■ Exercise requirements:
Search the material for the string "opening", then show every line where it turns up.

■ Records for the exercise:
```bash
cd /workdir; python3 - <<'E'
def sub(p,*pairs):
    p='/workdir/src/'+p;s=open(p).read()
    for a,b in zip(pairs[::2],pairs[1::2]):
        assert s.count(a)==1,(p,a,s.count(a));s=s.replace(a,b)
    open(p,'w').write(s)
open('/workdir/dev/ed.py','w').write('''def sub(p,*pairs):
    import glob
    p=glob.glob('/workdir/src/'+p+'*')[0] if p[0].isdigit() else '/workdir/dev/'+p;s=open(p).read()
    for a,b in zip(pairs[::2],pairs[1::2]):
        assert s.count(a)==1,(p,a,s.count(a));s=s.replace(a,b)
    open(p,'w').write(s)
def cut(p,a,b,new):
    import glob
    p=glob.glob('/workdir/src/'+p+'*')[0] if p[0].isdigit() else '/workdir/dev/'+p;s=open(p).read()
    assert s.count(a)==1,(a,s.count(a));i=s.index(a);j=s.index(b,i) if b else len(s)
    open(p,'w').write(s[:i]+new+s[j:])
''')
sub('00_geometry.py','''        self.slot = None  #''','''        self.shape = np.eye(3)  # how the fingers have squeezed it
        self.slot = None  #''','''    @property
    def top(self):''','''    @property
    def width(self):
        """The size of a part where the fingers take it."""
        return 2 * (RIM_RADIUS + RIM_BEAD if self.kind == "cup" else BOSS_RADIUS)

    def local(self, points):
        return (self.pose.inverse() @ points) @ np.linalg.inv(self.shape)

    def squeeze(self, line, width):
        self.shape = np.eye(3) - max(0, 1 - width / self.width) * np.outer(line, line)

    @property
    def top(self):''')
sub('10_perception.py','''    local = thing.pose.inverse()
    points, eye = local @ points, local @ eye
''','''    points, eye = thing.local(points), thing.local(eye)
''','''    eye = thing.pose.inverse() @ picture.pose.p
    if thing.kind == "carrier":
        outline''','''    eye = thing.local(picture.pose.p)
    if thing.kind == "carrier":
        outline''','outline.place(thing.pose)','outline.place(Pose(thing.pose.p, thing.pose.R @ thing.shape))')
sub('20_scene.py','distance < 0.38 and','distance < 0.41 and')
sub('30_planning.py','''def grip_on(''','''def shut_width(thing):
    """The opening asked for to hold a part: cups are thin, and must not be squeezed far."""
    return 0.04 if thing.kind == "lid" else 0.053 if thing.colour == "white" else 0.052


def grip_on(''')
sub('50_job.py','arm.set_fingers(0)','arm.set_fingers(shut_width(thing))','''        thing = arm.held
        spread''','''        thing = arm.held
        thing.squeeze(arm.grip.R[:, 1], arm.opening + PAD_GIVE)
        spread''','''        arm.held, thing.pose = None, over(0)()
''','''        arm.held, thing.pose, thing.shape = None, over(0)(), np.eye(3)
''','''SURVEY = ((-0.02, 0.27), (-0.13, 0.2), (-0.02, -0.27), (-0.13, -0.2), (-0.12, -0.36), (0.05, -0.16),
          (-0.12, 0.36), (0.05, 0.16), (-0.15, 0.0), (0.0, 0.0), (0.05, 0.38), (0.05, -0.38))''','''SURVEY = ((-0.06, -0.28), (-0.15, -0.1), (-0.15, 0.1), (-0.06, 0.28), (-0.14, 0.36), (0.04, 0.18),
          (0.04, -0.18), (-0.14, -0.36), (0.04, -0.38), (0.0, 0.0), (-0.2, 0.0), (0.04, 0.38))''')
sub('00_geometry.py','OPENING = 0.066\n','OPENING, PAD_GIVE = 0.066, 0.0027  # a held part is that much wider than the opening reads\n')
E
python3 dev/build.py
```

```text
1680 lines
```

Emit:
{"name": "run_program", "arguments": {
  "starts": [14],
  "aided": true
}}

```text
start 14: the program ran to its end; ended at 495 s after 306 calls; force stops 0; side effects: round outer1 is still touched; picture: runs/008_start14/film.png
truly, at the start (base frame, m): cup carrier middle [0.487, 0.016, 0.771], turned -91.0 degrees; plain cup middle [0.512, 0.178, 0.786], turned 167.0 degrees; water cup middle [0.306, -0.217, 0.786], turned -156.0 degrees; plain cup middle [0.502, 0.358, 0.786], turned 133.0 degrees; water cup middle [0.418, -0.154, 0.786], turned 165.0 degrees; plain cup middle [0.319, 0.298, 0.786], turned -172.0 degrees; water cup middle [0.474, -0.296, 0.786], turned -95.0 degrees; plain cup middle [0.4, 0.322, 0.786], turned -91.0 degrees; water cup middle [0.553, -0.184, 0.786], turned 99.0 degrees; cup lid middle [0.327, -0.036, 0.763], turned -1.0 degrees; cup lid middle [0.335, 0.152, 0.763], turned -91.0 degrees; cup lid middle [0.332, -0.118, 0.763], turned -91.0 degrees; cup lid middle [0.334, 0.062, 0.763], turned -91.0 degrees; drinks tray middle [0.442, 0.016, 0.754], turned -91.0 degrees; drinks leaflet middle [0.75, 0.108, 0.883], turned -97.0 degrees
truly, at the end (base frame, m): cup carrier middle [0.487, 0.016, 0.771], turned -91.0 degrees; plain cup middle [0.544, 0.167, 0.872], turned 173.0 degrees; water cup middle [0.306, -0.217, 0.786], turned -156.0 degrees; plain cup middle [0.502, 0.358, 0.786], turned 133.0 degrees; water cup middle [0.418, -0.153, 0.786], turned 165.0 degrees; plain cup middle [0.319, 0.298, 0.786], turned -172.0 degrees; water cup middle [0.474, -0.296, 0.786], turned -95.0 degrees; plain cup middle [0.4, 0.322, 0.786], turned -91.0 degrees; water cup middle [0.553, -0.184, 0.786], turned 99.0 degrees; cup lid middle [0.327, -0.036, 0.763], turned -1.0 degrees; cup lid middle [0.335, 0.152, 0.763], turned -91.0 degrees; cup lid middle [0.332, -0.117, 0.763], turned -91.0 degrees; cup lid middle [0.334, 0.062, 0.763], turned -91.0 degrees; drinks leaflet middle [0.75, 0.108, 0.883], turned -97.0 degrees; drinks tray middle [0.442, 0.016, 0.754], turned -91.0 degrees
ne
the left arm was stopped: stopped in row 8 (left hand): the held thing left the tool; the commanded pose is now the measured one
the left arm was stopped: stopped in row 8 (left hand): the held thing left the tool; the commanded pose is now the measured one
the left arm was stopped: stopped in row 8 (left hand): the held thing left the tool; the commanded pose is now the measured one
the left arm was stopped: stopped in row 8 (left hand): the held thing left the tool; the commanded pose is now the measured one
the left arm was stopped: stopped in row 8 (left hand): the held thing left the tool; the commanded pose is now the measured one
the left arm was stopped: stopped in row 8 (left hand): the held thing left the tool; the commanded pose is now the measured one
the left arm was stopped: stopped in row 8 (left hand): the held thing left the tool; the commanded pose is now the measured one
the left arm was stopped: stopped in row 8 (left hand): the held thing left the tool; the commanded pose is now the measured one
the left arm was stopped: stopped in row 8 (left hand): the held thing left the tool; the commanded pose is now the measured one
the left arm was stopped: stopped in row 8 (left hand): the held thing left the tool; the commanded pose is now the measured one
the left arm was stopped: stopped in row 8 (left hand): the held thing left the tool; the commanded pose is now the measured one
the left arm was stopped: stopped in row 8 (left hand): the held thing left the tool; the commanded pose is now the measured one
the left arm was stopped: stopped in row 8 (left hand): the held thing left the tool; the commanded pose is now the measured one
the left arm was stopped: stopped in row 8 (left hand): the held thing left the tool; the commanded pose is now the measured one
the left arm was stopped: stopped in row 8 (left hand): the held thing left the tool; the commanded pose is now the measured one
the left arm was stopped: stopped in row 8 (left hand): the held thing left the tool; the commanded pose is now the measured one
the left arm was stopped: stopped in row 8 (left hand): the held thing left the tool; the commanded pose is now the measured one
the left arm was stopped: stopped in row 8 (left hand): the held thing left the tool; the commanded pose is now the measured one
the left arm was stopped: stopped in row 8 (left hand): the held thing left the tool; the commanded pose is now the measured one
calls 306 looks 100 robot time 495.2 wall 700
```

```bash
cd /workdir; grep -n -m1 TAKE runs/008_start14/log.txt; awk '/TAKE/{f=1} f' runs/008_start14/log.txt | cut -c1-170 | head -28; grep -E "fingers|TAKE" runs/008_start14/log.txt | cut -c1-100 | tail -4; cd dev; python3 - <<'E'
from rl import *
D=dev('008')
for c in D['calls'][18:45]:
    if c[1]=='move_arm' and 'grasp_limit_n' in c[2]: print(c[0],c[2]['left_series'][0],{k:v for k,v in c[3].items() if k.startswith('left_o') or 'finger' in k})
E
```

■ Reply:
    """The opening asked for to hold a part: cups are thin, and must not be squeezed far."""
        thing.squeeze(arm.grip.R[:, 1], arm.opening + PAD_GIVE)
sub('00_geometry.py','OPENING = 0.066\n','OPENING, PAD_GIVE = 0.066, 0.0027  # a held part is that much wider than the opening reads\n')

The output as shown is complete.